Чайб заглядывает в окуляр перископа. Поворачивает его, вращает колесики настройки на рукоятках, опускает циклопов на конце трубы снаружи. Аксипитер рыщет у скопления семи яиц, где каждое стоит на широкой тонкой изогнутой ветви-мостике, торчащей от центрального пьедестала. Аксипитер поднимается по ступенькам к мостику, ведущему к двери миссис Эпплбаум. Дверь открывается.
– Видимо, подловил ее вне форниксатора, – говорит Чайб. – А ей-то наверняка одиноко; по фидо она с ним говорить не захочет. Боже, она толще мамы!
– Отчего бы и нет? – говорит дедушка. – Мистер и миссис Обыватели сидят на заду день напролет, пьют, едят и смотрят фидо: мозги разжижаются, а тела расплываются. В наше время Цезарь без труда окружил бы себя толстыми друзьями. И ты ешь, Брут?
Впрочем, комментарий Дедули не подходит к миссис Эпплбаум. У нее дырка в голове, а люди с зависимостью от форниксатора толстеют редко. Они сидят или лежат весь день и часть ночи, пока иголка в форниксе мозга производит небольшие электрические разряды. С каждым разрядом тела захватывает неописуемый экстаз – удовольствие намного выше, чем от еды, питья или секса. Это незаконно, но правительство не тревожит пользователей, если только не хочет от него чего-то еще: у форниксов редко бывают дети. У двадцати процентов ЛА в черепе просверлены дырки для доступа иголок. Зависимость – у пяти процентов; они чахнут, редко едят, из растянутых мочевых пузырей сочится яд в кровоток.

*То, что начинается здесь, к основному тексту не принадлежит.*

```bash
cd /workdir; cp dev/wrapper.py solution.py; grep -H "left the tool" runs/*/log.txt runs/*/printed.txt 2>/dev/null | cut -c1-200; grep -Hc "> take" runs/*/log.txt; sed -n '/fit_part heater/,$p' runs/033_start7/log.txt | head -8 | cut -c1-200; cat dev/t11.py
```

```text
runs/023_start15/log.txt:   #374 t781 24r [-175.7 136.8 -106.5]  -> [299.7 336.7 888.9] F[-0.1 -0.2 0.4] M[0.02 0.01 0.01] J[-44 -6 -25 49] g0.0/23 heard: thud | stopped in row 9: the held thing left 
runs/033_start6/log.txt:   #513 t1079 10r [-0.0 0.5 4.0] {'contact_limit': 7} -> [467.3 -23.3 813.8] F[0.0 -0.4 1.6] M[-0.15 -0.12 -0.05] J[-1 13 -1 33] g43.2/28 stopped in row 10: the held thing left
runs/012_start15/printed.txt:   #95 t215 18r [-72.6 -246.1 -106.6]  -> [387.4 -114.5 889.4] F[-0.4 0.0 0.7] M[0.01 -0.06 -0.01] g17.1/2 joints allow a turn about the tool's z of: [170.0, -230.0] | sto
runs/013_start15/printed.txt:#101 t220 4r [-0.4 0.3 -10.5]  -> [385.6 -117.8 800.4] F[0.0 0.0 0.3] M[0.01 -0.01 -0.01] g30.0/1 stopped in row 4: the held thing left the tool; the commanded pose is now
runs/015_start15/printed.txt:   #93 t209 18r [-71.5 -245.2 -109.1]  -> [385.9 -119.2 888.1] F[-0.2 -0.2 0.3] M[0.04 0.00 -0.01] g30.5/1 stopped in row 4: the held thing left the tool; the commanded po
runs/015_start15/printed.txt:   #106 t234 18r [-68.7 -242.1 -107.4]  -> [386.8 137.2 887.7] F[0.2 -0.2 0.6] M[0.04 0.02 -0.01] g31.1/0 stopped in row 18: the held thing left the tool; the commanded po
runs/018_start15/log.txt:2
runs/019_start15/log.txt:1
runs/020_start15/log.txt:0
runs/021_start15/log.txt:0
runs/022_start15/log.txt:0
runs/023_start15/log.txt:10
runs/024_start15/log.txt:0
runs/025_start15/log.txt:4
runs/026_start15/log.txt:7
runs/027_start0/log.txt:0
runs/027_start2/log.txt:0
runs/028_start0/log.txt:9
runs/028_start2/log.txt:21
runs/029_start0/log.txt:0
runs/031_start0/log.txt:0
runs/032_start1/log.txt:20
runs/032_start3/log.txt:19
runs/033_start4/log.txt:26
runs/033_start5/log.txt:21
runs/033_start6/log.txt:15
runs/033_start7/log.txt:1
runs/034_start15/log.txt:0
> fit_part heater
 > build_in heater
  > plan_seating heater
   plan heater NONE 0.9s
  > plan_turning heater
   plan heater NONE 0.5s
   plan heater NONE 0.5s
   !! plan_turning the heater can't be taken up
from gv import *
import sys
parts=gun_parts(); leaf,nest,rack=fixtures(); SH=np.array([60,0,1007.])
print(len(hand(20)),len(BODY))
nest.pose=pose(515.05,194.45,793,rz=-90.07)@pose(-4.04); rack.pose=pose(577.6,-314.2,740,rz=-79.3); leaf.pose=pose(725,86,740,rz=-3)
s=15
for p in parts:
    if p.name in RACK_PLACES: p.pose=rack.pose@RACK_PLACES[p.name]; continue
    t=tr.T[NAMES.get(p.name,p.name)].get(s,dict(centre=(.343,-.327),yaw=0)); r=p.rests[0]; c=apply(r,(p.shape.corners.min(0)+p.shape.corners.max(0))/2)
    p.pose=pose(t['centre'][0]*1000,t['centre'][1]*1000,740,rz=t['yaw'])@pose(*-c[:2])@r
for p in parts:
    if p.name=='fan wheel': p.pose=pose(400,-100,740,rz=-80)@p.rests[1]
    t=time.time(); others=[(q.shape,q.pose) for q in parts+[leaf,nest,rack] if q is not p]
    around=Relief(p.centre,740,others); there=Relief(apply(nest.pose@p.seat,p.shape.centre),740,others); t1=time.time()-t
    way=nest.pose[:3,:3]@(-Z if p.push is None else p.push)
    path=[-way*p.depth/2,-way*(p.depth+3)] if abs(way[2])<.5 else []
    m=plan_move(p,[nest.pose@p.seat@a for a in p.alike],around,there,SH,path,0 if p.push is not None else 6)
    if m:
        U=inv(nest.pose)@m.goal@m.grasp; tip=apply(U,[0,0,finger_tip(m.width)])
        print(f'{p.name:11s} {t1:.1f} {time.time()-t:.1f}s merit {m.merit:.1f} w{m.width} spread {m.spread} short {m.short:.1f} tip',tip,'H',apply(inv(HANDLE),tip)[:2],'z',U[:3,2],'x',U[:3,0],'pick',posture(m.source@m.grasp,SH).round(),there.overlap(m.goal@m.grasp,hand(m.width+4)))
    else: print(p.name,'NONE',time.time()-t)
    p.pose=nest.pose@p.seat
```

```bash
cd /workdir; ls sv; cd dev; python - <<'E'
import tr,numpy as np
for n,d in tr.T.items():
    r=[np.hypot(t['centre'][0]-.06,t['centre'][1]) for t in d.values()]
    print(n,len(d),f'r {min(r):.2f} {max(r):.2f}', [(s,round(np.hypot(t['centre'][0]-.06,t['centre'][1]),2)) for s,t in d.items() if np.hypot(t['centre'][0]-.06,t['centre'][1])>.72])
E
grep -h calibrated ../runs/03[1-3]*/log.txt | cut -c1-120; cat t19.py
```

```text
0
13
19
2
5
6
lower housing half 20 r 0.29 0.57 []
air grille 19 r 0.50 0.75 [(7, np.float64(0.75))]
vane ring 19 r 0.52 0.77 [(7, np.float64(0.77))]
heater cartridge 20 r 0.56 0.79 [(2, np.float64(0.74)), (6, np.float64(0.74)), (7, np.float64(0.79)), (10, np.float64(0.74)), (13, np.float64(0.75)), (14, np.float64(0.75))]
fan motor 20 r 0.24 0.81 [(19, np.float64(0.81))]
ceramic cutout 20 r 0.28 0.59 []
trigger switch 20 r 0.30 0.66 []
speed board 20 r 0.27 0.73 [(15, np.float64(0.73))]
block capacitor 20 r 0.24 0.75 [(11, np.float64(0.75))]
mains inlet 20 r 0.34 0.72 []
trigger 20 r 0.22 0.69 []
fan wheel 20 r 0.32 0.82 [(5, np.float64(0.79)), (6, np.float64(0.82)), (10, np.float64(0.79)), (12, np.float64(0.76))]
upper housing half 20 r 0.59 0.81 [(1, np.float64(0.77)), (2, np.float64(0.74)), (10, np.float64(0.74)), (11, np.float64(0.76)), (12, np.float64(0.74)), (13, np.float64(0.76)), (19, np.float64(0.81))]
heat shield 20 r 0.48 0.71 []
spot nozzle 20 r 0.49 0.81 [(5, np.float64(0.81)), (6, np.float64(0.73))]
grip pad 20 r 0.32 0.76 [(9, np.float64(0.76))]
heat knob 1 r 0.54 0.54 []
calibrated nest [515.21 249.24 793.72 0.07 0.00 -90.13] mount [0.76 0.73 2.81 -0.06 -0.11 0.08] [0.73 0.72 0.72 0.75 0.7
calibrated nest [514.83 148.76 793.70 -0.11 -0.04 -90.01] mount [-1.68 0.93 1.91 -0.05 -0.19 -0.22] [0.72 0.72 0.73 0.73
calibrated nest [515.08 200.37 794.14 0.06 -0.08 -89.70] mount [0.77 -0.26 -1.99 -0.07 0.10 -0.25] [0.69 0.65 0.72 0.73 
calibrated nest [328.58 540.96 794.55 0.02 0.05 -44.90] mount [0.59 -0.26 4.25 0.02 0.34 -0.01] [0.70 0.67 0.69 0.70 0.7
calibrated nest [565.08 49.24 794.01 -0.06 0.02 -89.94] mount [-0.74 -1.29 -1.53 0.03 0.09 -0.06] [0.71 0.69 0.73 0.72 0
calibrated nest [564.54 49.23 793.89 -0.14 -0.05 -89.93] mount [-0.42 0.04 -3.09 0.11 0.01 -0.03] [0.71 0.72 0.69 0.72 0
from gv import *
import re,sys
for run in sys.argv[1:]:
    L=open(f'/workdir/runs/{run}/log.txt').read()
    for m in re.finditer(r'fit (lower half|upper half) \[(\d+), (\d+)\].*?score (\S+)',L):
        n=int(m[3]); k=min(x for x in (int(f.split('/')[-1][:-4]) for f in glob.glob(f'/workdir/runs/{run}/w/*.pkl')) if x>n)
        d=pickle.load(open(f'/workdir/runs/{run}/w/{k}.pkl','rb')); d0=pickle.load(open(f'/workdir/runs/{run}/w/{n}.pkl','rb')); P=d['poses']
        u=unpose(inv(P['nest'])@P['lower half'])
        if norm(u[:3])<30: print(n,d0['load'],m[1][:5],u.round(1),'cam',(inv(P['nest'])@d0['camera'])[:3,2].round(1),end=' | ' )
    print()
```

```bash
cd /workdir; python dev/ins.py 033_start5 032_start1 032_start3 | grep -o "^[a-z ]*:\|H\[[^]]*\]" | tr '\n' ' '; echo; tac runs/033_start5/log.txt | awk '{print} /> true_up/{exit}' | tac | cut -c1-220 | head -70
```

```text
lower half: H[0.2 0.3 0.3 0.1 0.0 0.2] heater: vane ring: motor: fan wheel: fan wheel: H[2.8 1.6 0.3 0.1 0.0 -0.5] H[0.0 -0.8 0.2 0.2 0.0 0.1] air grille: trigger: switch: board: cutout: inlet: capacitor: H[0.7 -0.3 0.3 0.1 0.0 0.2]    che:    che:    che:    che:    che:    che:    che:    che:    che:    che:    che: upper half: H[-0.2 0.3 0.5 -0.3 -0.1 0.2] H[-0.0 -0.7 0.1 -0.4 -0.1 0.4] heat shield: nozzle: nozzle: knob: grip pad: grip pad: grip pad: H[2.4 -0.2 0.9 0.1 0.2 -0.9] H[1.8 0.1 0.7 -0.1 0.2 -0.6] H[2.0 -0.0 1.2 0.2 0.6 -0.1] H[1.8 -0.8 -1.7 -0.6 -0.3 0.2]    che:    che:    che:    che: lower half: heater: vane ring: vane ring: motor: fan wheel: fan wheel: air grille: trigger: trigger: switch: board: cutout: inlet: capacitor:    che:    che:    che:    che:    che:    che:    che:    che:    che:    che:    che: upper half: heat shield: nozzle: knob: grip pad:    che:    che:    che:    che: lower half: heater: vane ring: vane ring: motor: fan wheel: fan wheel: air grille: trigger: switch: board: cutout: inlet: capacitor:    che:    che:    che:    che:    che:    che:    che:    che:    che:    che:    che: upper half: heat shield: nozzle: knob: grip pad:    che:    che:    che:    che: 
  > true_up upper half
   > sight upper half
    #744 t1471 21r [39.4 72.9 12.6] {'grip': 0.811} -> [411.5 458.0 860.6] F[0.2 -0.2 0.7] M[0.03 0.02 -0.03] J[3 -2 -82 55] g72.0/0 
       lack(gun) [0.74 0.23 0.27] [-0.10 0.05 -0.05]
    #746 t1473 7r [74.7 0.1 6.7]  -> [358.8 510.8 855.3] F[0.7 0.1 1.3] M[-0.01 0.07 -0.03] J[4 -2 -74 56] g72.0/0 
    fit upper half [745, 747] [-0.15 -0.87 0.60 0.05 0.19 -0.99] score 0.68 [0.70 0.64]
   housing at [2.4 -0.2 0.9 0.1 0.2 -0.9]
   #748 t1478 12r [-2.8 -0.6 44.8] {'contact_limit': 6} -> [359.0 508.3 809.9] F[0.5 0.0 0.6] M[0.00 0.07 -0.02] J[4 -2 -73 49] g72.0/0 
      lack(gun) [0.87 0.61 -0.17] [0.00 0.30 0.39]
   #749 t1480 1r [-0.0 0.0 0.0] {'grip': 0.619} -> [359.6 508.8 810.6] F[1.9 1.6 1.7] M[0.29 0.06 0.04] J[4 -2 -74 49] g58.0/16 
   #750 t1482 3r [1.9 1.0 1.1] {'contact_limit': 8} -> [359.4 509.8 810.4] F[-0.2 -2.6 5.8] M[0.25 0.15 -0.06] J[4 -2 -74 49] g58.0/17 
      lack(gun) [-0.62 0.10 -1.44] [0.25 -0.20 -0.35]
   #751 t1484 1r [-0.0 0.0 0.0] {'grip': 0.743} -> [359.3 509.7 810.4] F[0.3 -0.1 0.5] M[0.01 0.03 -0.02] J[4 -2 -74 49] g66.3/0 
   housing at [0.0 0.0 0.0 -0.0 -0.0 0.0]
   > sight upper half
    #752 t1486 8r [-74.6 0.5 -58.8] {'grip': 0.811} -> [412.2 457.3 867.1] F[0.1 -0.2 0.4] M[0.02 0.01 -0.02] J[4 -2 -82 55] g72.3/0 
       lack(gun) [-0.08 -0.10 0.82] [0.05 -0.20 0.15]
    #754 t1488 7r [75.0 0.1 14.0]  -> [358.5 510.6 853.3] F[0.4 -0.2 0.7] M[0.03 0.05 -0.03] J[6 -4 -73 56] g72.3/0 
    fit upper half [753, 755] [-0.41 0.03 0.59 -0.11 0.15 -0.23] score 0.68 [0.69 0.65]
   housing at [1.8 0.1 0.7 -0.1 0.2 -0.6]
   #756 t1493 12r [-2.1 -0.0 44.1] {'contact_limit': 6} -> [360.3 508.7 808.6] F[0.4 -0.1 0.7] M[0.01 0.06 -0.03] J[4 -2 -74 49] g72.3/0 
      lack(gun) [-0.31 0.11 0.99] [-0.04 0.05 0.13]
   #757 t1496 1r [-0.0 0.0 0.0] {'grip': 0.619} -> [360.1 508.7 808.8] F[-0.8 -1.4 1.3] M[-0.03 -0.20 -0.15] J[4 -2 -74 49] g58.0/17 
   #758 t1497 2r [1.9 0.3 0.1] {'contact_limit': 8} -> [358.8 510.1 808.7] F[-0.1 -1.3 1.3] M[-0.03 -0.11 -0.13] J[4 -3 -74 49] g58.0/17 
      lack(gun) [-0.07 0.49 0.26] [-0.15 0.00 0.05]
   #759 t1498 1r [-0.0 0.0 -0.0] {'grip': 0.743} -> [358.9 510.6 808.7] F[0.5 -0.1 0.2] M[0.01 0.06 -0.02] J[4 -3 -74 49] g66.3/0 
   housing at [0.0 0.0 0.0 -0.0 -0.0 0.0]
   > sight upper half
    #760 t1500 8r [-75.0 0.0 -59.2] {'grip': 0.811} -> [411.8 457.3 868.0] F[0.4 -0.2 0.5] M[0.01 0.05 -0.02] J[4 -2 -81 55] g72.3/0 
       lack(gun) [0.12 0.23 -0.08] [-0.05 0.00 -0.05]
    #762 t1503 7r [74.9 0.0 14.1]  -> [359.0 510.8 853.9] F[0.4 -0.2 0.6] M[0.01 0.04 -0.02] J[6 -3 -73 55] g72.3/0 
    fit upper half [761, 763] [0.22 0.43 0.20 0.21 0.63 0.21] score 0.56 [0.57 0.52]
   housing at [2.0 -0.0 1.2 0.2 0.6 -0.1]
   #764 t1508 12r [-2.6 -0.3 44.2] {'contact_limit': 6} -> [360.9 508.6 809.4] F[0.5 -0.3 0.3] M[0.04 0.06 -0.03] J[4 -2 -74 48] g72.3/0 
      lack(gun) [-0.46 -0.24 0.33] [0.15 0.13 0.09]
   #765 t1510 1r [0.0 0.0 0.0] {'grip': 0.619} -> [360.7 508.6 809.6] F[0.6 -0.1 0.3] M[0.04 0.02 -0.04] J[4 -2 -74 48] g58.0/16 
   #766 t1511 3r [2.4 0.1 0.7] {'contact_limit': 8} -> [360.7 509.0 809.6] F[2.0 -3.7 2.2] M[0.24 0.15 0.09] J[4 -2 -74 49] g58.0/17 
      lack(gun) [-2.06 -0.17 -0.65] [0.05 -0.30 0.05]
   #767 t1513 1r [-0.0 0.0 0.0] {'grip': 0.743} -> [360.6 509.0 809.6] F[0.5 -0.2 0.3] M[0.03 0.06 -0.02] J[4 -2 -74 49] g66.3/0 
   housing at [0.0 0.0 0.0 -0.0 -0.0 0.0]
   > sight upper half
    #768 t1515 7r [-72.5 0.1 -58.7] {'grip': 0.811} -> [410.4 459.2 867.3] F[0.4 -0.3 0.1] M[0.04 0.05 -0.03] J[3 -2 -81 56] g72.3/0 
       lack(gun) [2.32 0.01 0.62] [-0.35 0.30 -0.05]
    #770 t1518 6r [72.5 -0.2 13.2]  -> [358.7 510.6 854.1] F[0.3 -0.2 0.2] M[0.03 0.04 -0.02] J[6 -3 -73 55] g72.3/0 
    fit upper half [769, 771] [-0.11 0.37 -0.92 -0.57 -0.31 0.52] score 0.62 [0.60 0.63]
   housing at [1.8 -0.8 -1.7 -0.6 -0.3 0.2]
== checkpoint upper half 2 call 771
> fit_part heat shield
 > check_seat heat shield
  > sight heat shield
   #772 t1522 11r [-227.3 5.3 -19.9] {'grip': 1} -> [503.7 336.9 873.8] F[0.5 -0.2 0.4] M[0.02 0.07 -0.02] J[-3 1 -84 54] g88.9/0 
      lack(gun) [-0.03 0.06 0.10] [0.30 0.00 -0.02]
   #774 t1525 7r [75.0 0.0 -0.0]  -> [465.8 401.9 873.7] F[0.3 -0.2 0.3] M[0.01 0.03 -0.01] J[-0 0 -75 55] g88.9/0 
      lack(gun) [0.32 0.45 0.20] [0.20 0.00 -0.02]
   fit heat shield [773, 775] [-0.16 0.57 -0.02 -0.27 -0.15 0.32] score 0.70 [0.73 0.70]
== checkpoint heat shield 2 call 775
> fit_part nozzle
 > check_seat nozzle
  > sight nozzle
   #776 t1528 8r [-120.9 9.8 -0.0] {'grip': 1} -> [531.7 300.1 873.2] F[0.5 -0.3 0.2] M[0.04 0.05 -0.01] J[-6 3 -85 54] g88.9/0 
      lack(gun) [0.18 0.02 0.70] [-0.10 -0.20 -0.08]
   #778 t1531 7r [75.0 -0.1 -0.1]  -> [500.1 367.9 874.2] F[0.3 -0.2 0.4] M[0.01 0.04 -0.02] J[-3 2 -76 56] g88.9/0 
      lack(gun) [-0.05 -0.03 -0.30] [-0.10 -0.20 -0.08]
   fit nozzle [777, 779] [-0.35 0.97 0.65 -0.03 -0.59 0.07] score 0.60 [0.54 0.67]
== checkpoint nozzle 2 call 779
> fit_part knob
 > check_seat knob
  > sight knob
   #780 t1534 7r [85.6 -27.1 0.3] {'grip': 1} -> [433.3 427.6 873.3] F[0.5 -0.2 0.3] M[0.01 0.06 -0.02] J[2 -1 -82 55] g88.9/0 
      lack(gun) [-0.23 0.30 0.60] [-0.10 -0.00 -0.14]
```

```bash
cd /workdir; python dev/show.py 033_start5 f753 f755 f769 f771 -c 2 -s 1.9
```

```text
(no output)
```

– Мои брат с сестрой наверняка замечают тебя, когда ты прокрадываешься на церковную службу, – говорит Чайб. – Они не могли?..
– Они тоже принимают меня за привидение. В наше-то время! Впрочем, уже неплохо, что они верят хоть во что-то, пусть и в суеверие.
– Тебе лучше больше не ходить в церковь.
– Церковь да ты – вот и все, что еще поддерживает во мне жизнь. Но грустный был день, когда ты сказал, что не можешь уверовать. Из тебя бы вышел хороший священник – со своими изъянами, конечно, – а у меня была бы своя служба и исповедальня прямо в этой комнате.
Чайб молчит. Он ходил на уроки и службы, чтобы порадовать дедушку. Церковь была яйцевидной морской раковиной, в которой, если поднести к уху, слышался только отдаленный рев бога, уходящий, как отливная волна.
ДРУГИЕ ВСЕЛЕННЫЕ МОЛЯТ О БОГАХ,
и все же Он слоняется в поисках работы у этой.
Из рукописи Дедули
За перископ встает Дедуля. Смеется:
– Налоговое бюро! Я-то думал, его давно распустили! У кого еще остался такой доход, чтобы о нем стоило сообщать? Как думаешь, не работают ли они только ради меня одного? Не удивлюсь.
Он подзывает Чайба обратно, наставив перископ в центр Беверли-Хиллз. Чайб смотрит между семияйцевыми кладками на разветвленных пьедесталах. Видит часть центральной площади, гигантские овоиды ратуши, федеральные бюро, Народный центр, часть массивной спирали, где установлены культовые сооружения, и дору (от слова «пандора»), где люди на пурпурном пособии получают продукты по делу, а люди с дополнительным доходом – безделицы. Виден конец большого искусственного озера: на нем плавают лодки и каноэ, рыбаки.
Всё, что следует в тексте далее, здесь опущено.